Employees at LifeSource, a St. Paul , Minn. , organ-donation organization, use a custom-built BlackBerry application to save time when an organ becomes available. After gaining consent from the donor's family and finding a suitable match, LifeSource employees use the application to find a list of transplant doctors on call. The list is constantly updated, with the latest information transmitted to users' mobile devices wirelessly, so there is no time wasted calling doctors who aren't available.

The U.S. military has begun using mobile devices to help doctors and medics access patient records in the field, primarily in Iraq and Afghanistan . Instead of sifting through a heavy box of patient files, special-forces medical professionals are now pulling up and updating wounded soldiers' medical records electronically on a proprietary system the government built with Microsoft and other industry partners.

The system is known as the Battlefield Medical Information System-Tactical, or BMIST. Since the first devices were deployed in 2003, BMIST has helped create more than one million electronic health records for military personnel, says Tommy Morris, director of deployment health technologies for the Office of the Assistant Secretary of Defense for Health Affairs. Some 20,000 of the devices are in use, he says.

BMIST underscores some of the hurdles and concerns related to mobile enterprise applications. For one, such applications generally depend on reliable access to a wireless connection -- not always a sure bet. BMIST compensates by storing patient records on each mobile device, so doctors in the field always have information to work with. Then, when the device is linked to a computer with an Internet connection, a doctor can update a patient's record in the central database, and have the chip in his own device updated with new information that has been filed on other soldiers. In this instance, the government initially opted not to transmit information wirelessly for security reasons, but it is now testing some wireless versions of the program that draw upon new security technology.

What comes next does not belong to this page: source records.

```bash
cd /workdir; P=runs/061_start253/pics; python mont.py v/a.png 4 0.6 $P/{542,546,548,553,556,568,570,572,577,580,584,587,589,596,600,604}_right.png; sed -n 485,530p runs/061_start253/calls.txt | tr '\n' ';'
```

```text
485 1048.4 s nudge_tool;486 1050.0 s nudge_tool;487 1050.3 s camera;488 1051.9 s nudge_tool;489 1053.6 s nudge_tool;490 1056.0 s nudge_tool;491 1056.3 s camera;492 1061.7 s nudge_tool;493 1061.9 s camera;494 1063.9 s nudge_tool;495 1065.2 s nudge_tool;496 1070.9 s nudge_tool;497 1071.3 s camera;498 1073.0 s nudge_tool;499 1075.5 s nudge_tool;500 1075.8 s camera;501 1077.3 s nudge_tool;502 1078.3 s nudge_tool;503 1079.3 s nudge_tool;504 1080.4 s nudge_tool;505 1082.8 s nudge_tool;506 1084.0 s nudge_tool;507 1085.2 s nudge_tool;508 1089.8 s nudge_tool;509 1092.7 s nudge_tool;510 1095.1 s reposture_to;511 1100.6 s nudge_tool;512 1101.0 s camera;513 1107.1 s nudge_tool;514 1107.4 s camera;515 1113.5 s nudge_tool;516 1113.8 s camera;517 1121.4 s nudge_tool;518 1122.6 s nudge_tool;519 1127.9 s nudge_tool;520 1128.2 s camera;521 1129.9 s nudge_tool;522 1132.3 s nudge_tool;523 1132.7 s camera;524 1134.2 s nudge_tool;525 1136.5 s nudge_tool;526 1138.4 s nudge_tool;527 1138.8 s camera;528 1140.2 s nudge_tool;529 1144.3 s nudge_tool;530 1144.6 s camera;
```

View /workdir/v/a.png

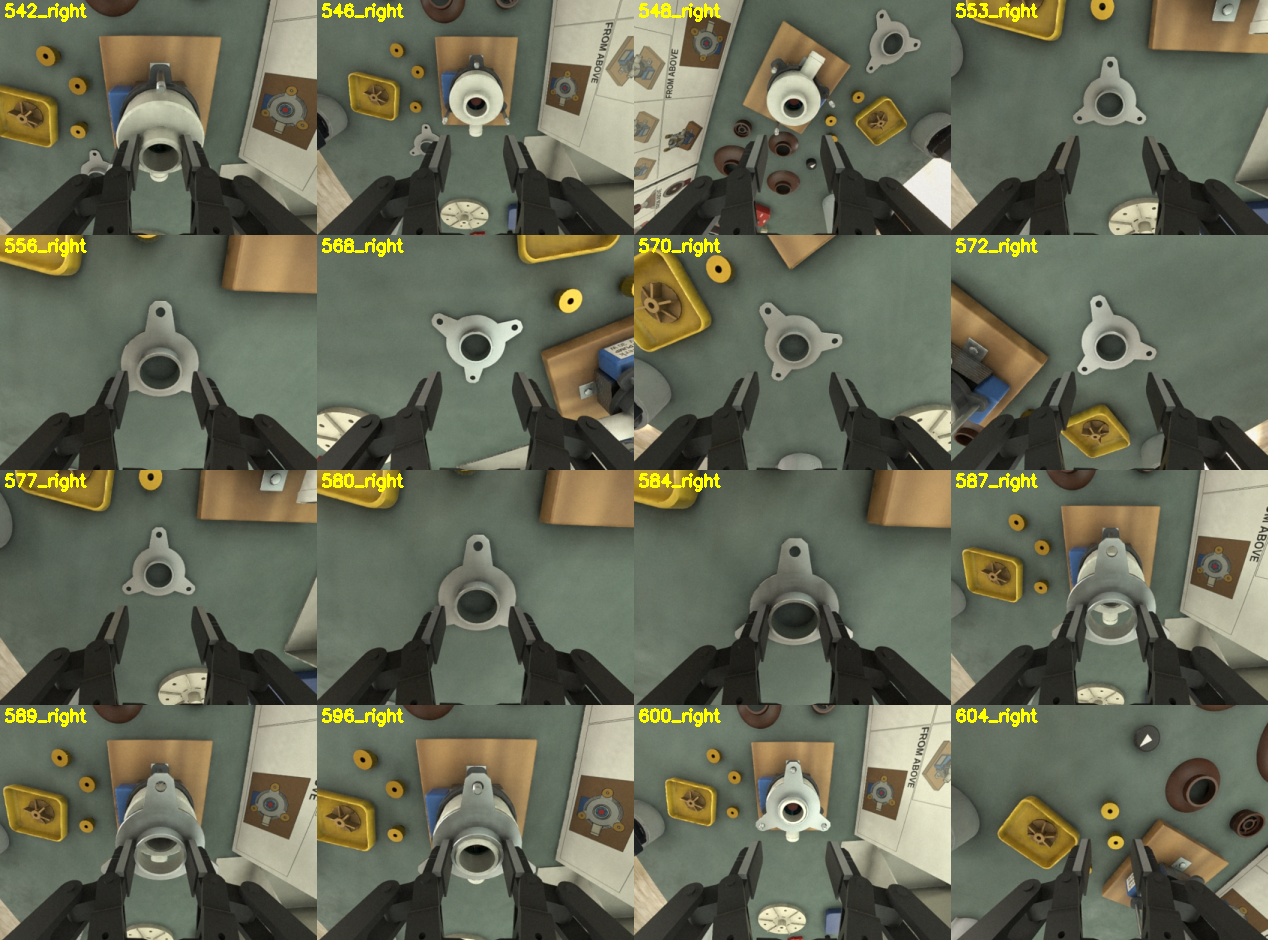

Another hurdle is that some companies are finding that mobile devices, no matter how convenient, can't fully replace their laptops. "There is only so much you are going to be able to do on a screen that is an inch and a half wide," says Todd Larson, vice president and director of application development for Boston-based Eaton Vance Management, a financial-services unit of Eaton Vance Corp. The company has equipped some 60 sales personnel with BlackBerrys that can tap into information about previous sales activity and management contact data. But it still gives sales reps laptops, too, so that they are able to complete more-complex tasks like drafting memos, creating PowerPoint presentations and logging their expenses.

Still, mobile hardware and software makers expect demand from businesses to continue to grow as the computing capacity of mobile devices expands and their prices fall. To encourage that growth, Microsoft and Research in Motion are working with application developers to create more enterprise services that work with their operating systems. And they're working to get the word out about the features that already are available.

"Companies just don't understand that this kind of stuff is possible," says Jeff McDowell, vice president of global alliances at Research in Motion.

--Ms. Vascellaro is a staff reporter in The Wall Street Journal's New York bureau.